At Leña Brava in Chicago, Rick Bayless sings song of Baja

Nearly 30 years ago, when north-of-the-border Mexican food was more Tex than Mex, Rick Bayless opened Frontera Grill in Chicago, introducing many diners to Oaxacan mole and Yucatecan pork. At his latest Chicago restaurant, Leña Brava, the chef aims to showcase a relatively unsung region of Mexico — the state of Baja California in the northern Baja Peninsula, where the food roots are shallower but innovation is exploding.

“I’m always trying to take people on to the next step, and this is an emerging cuisine,” Bayless said, extolling the region’s unique Mediterranean climate, which nurtures wineries and olive orchards. Baja food, he added, also reflects waves of Chinese, Russian and Italian immigrants and benefits from a high-quality supply of seafood from Ensenada.

The region’s culture might be unfamiliar, but the menu at Leña Brava (which means “ferocious wood”) mirrors a clutch of contemporary food trends — some of them actually not uncommon in traditional Mexican culinary tradition — like raw fish, live-fire cooking and smoky mezcal cocktails.

The “Ice” half of the menu lists cold fish dishes including, of course, ceviche, but also lighter aguachiles, raw fish flash-doused in a chile-citrus bath to bright effect. Generous sashimi-like slices of kampachi or yellowtail known as laminados reflect the influence of Ensenada’s Japanese fishermen.
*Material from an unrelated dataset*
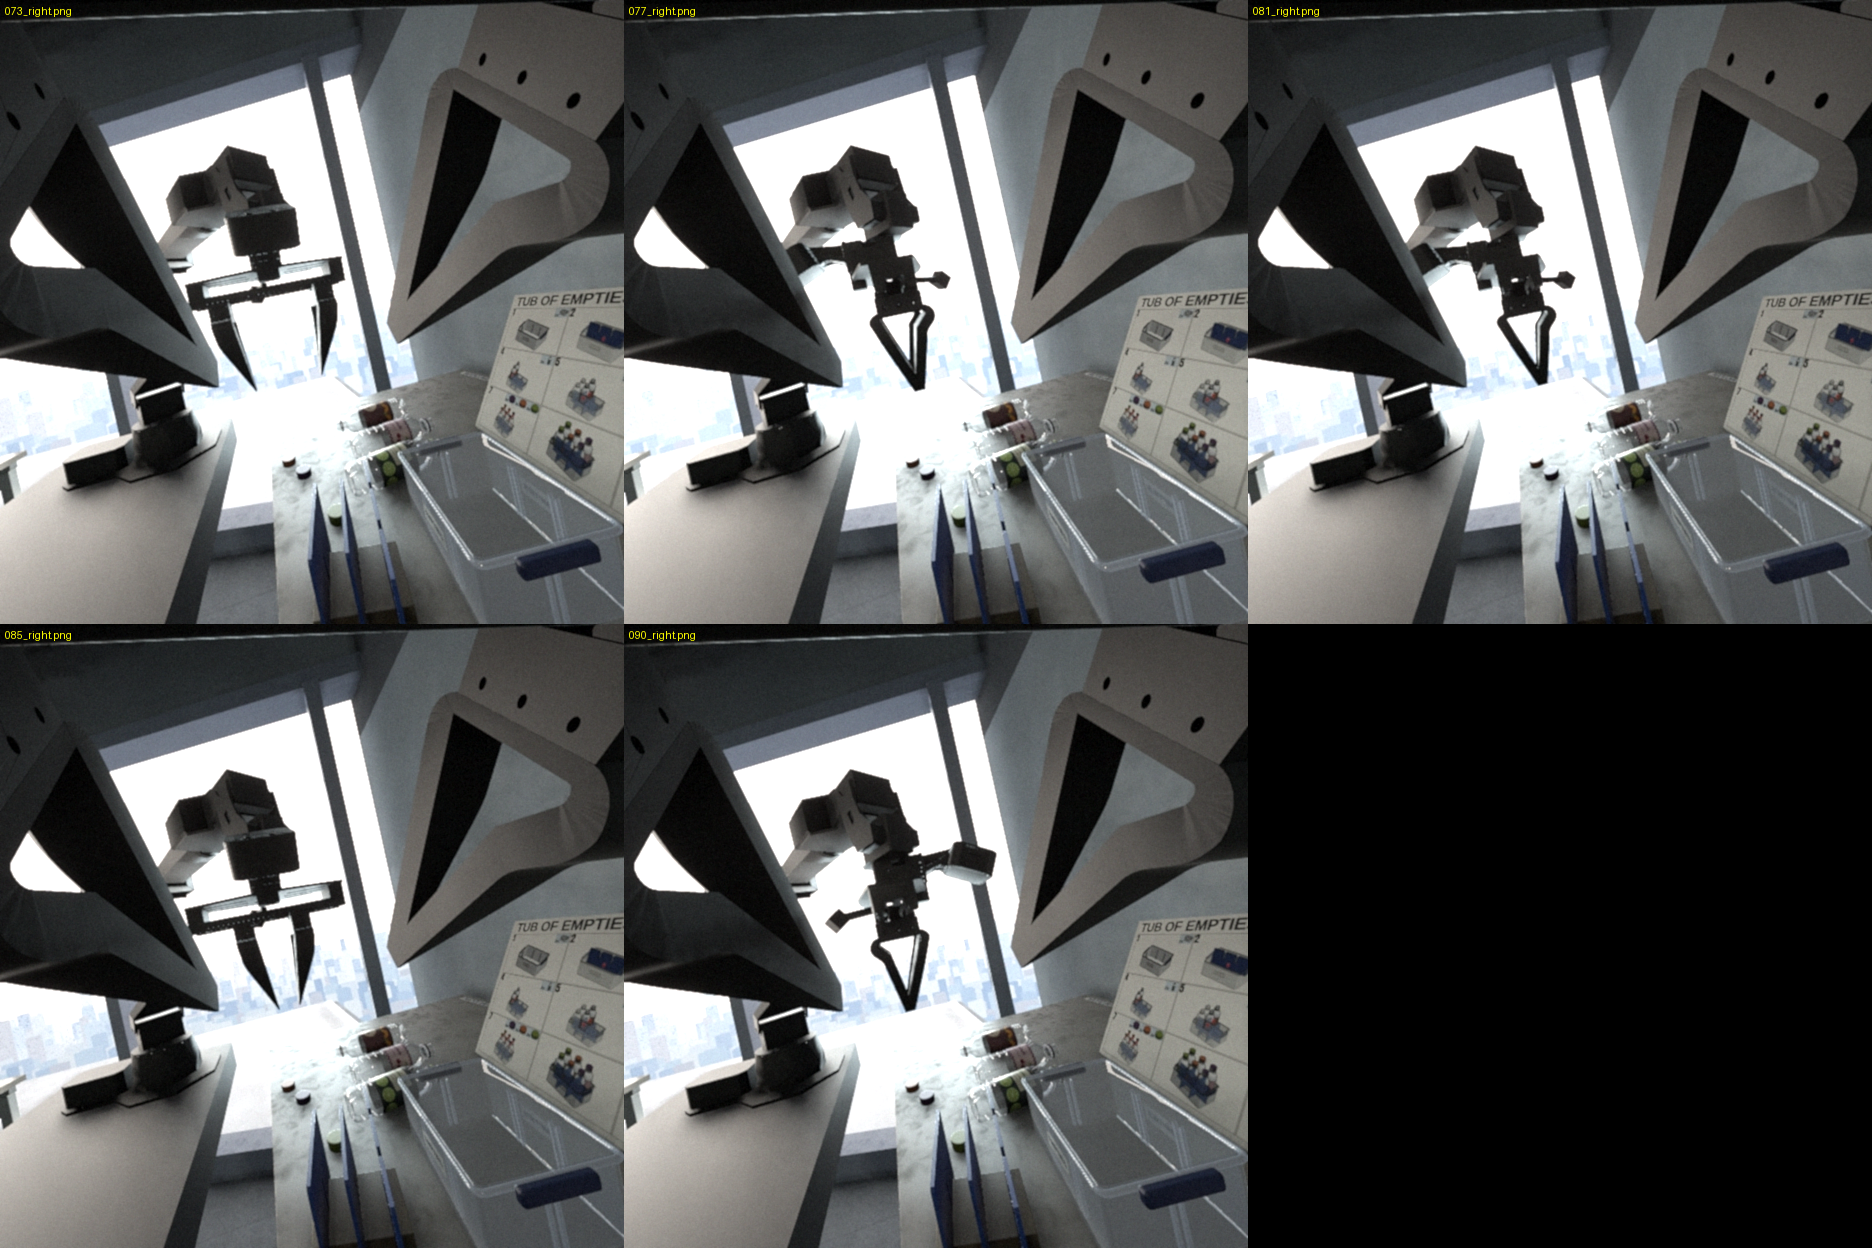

Main and side dishes, clustered on the “Fire” half of the menu, issue from seven wood fires flaming in a 22-foot hearth along the back wall of the bustling corner storefront, where cook-watching is part of the show. Again, seafood stands out: simple roasted whole bass, tangy slow-cooked octopus carnitas and juicy roast chicken, infused with campfire aromas.

In boozy harmony with the wood-fired foods, smoky mezcal dominates the cocktail menu. The wine list offers opportunities to explore the unconventional blends from the region’s Guadalupe Valley, which the chef calls “the Napa Valley of Mexico, only rustic.” A few taps rotate crisp Cruz Blanca beers from Bayless’ new Alsatian-Mexican craft brewery next door.

Getting into the thronged Leña Brava, which opened in May, requires reserving months in advance or patiently lining up. Although I’ve done both, the latter practice produced my favorite perch, a stool at the seafood bar overlooking the chopping, stirring and tweezering chefs preparing aguachiles and laminados.

Those seafood starters come with crunchy, wood-toasted crackers, not tortilla chips. “No one in Mexico eats chips and salsa,” Bayless said with a sigh.